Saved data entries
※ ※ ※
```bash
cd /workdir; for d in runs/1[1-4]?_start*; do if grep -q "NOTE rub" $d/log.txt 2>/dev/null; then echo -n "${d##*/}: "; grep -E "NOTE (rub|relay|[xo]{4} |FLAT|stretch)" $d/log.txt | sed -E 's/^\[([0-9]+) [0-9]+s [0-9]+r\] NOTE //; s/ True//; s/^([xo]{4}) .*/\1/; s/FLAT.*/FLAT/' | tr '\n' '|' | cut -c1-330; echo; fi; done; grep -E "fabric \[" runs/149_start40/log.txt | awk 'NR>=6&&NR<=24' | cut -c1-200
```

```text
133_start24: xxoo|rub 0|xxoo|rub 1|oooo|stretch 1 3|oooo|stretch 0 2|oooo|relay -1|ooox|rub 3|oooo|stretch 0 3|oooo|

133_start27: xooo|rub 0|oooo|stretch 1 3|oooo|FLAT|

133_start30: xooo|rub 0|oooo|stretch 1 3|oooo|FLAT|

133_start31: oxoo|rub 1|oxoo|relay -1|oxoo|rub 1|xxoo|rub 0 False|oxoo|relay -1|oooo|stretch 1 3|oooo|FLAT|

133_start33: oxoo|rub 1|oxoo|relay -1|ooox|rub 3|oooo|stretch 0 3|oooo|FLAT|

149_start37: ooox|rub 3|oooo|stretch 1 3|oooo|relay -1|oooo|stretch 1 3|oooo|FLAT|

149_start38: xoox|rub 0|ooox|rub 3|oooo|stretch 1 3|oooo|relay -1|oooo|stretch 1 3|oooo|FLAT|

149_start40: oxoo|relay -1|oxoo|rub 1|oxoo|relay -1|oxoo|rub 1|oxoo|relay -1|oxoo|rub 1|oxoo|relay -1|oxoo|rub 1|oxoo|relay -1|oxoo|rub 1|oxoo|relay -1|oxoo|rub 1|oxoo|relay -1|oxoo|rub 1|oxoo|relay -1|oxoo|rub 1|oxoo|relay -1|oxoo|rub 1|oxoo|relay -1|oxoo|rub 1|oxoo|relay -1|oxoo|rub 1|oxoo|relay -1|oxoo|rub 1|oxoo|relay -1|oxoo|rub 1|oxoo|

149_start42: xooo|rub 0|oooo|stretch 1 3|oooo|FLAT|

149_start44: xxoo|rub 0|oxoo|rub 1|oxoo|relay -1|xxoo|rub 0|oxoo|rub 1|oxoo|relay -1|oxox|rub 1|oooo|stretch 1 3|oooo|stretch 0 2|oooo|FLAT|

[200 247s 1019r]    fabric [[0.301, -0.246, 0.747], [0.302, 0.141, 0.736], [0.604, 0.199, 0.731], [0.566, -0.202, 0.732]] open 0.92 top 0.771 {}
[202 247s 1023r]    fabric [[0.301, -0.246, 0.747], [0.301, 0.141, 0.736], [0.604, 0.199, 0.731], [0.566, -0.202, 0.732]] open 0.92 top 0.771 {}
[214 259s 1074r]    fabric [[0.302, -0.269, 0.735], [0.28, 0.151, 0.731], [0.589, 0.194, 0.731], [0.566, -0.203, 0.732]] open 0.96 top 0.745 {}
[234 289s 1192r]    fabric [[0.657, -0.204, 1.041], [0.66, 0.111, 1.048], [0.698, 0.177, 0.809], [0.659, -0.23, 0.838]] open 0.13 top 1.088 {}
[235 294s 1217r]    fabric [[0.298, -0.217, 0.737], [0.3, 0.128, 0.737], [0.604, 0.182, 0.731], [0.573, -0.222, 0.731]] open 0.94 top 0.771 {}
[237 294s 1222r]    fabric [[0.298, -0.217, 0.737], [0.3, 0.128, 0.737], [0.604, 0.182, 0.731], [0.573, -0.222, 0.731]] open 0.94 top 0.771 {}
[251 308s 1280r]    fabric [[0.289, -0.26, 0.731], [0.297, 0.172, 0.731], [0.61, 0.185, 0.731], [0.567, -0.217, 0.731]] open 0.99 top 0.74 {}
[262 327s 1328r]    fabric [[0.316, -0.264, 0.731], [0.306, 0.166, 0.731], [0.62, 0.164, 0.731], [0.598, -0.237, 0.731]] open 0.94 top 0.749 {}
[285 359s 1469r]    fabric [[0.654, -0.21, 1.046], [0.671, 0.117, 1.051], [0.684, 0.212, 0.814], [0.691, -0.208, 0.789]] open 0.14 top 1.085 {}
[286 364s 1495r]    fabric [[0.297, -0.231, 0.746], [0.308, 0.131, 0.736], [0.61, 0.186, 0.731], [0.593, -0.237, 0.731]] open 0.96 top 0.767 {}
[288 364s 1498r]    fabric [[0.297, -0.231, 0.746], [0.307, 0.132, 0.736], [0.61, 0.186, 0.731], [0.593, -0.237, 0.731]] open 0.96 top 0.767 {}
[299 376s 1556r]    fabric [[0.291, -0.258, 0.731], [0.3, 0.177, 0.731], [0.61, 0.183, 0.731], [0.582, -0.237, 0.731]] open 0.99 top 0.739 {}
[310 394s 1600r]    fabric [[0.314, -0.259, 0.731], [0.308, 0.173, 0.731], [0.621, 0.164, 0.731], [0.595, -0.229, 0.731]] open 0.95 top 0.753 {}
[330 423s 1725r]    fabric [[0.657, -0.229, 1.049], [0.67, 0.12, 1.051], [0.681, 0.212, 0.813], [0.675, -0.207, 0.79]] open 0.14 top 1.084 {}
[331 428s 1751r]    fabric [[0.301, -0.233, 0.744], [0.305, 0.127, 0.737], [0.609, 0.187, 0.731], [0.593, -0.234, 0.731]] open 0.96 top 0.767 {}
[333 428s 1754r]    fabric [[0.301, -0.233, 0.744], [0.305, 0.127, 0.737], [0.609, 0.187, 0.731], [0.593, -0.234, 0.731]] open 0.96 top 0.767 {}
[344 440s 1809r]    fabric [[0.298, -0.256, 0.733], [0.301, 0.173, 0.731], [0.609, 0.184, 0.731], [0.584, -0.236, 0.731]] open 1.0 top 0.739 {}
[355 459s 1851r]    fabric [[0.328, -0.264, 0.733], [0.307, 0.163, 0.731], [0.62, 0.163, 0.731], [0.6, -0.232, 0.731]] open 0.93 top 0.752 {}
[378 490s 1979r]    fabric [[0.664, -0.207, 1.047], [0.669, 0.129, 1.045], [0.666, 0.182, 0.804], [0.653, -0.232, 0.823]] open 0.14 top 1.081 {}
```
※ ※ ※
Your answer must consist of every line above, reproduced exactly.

```bash
cd /workdir; for d in runs/1[1-4]?_start*; do if grep -q "NOTE rub" $d/log.txt 2>/dev/null; then echo -n "${d##*/}: "; grep -E "NOTE (rub|relay|[xo]{4} |FLAT|stretch)" $d/log.txt | sed -E 's/^\[([0-9]+) [0-9]+s [0-9]+r\] NOTE //; s/ True//; s/^([xo]{4}) .*/\1/; s/FLAT.*/FLAT/' | tr '\n' '|' | cut -c1-330; echo; fi; done; grep -E "fabric \[" runs/149_start40/log.txt | awk 'NR>=6&&NR<=24' | cut -c1-200
```

```text
133_start24: xxoo|rub 0|xxoo|rub 1|oooo|stretch 1 3|oooo|stretch 0 2|oooo|relay -1|ooox|rub 3|oooo|stretch 0 3|oooo|

133_start27: xooo|rub 0|oooo|stretch 1 3|oooo|FLAT|

133_start30: xooo|rub 0|oooo|stretch 1 3|oooo|FLAT|

133_start31: oxoo|rub 1|oxoo|relay -1|oxoo|rub 1|xxoo|rub 0 False|oxoo|relay -1|oooo|stretch 1 3|oooo|FLAT|

133_start33: oxoo|rub 1|oxoo|relay -1|ooox|rub 3|oooo|stretch 0 3|oooo|FLAT|

149_start37: ooox|rub 3|oooo|stretch 1 3|oooo|relay -1|oooo|stretch 1 3|oooo|FLAT|

149_start38: xoox|rub 0|ooox|rub 3|oooo|stretch 1 3|oooo|relay -1|oooo|stretch 1 3|oooo|FLAT|

149_start40: oxoo|relay -1|oxoo|rub 1|oxoo|relay -1|oxoo|rub 1|oxoo|relay -1|oxoo|rub 1|oxoo|relay -1|oxoo|rub 1|oxoo|relay -1|oxoo|rub 1|oxoo|relay -1|oxoo|rub 1|oxoo|relay -1|oxoo|rub 1|oxoo|relay -1|oxoo|rub 1|oxoo|relay -1|oxoo|rub 1|oxoo|relay -1|oxoo|rub 1|oxoo|relay -1|oxoo|rub 1|oxoo|relay -1|oxoo|rub 1|oxoo|relay -1|oxoo|rub 1|oxoo|

149_start42: xooo|rub 0|oooo|stretch 1 3|oooo|FLAT|

149_start44: xxoo|rub 0|oxoo|rub 1|oxoo|relay -1|xxoo|rub 0|oxoo|rub 1|oxoo|relay -1|oxox|rub 1|oooo|stretch 1 3|oooo|stretch 0 2|oooo|FLAT|

[200 247s 1019r]    fabric [[0.301, -0.246, 0.747], [0.302, 0.141, 0.736], [0.604, 0.199, 0.731], [0.566, -0.202, 0.732]] open 0.92 top 0.771 {}
[202 247s 1023r]    fabric [[0.301, -0.246, 0.747], [0.301, 0.141, 0.736], [0.604, 0.199, 0.731], [0.566, -0.202, 0.732]] open 0.92 top 0.771 {}
[214 259s 1074r]    fabric [[0.302, -0.269, 0.735], [0.28, 0.151, 0.731], [0.589, 0.194, 0.731], [0.566, -0.203, 0.732]] open 0.96 top 0.745 {}
[234 289s 1192r]    fabric [[0.657, -0.204, 1.041], [0.66, 0.111, 1.048], [0.698, 0.177, 0.809], [0.659, -0.23, 0.838]] open 0.13 top 1.088 {}
[235 294s 1217r]    fabric [[0.298, -0.217, 0.737], [0.3, 0.128, 0.737], [0.604, 0.182, 0.731], [0.573, -0.222, 0.731]] open 0.94 top 0.771 {}
[237 294s 1222r]    fabric [[0.298, -0.217, 0.737], [0.3, 0.128, 0.737], [0.604, 0.182, 0.731], [0.573, -0.222, 0.731]] open 0.94 top 0.771 {}
[251 308s 1280r]    fabric [[0.289, -0.26, 0.731], [0.297, 0.172, 0.731], [0.61, 0.185, 0.731], [0.567, -0.217, 0.731]] open 0.99 top 0.74 {}
[262 327s 1328r]    fabric [[0.316, -0.264, 0.731], [0.306, 0.166, 0.731], [0.62, 0.164, 0.731], [0.598, -0.237, 0.731]] open 0.94 top 0.749 {}
[285 359s 1469r]    fabric [[0.654, -0.21, 1.046], [0.671, 0.117, 1.051], [0.684, 0.212, 0.814], [0.691, -0.208, 0.789]] open 0.14 top 1.085 {}
[286 364s 1495r]    fabric [[0.297, -0.231, 0.746], [0.308, 0.131, 0.736], [0.61, 0.186, 0.731], [0.593, -0.237, 0.731]] open 0.96 top 0.767 {}
[288 364s 1498r]    fabric [[0.297, -0.231, 0.746], [0.307, 0.132, 0.736], [0.61, 0.186, 0.731], [0.593, -0.237, 0.731]] open 0.96 top 0.767 {}
[299 376s 1556r]    fabric [[0.291, -0.258, 0.731], [0.3, 0.177, 0.731], [0.61, 0.183, 0.731], [0.582, -0.237, 0.731]] open 0.99 top 0.739 {}
[310 394s 1600r]    fabric [[0.314, -0.259, 0.731], [0.308, 0.173, 0.731], [0.621, 0.164, 0.731], [0.595, -0.229, 0.731]] open 0.95 top 0.753 {}
[330 423s 1725r]    fabric [[0.657, -0.229, 1.049], [0.67, 0.12, 1.051], [0.681, 0.212, 0.813], [0.675, -0.207, 0.79]] open 0.14 top 1.084 {}
[331 428s 1751r]    fabric [[0.301, -0.233, 0.744], [0.305, 0.127, 0.737], [0.609, 0.187, 0.731], [0.593, -0.234, 0.731]] open 0.96 top 0.767 {}
[333 428s 1754r]    fabric [[0.301, -0.233, 0.744], [0.305, 0.127, 0.737], [0.609, 0.187, 0.731], [0.593, -0.234, 0.731]] open 0.96 top 0.767 {}
[344 440s 1809r]    fabric [[0.298, -0.256, 0.733], [0.301, 0.173, 0.731], [0.609, 0.184, 0.731], [0.584, -0.236, 0.731]] open 1.0 top 0.739 {}
[355 459s 1851r]    fabric [[0.328, -0.264, 0.733], [0.307, 0.163, 0.731], [0.62, 0.163, 0.731], [0.6, -0.232, 0.731]] open 0.93 top 0.752 {}
[378 490s 1979r]    fabric [[0.664, -0.207, 1.047], [0.669, 0.129, 1.045], [0.666, 0.182, 0.804], [0.653, -0.232, 0.823]] open 0.14 top 1.081 {}
```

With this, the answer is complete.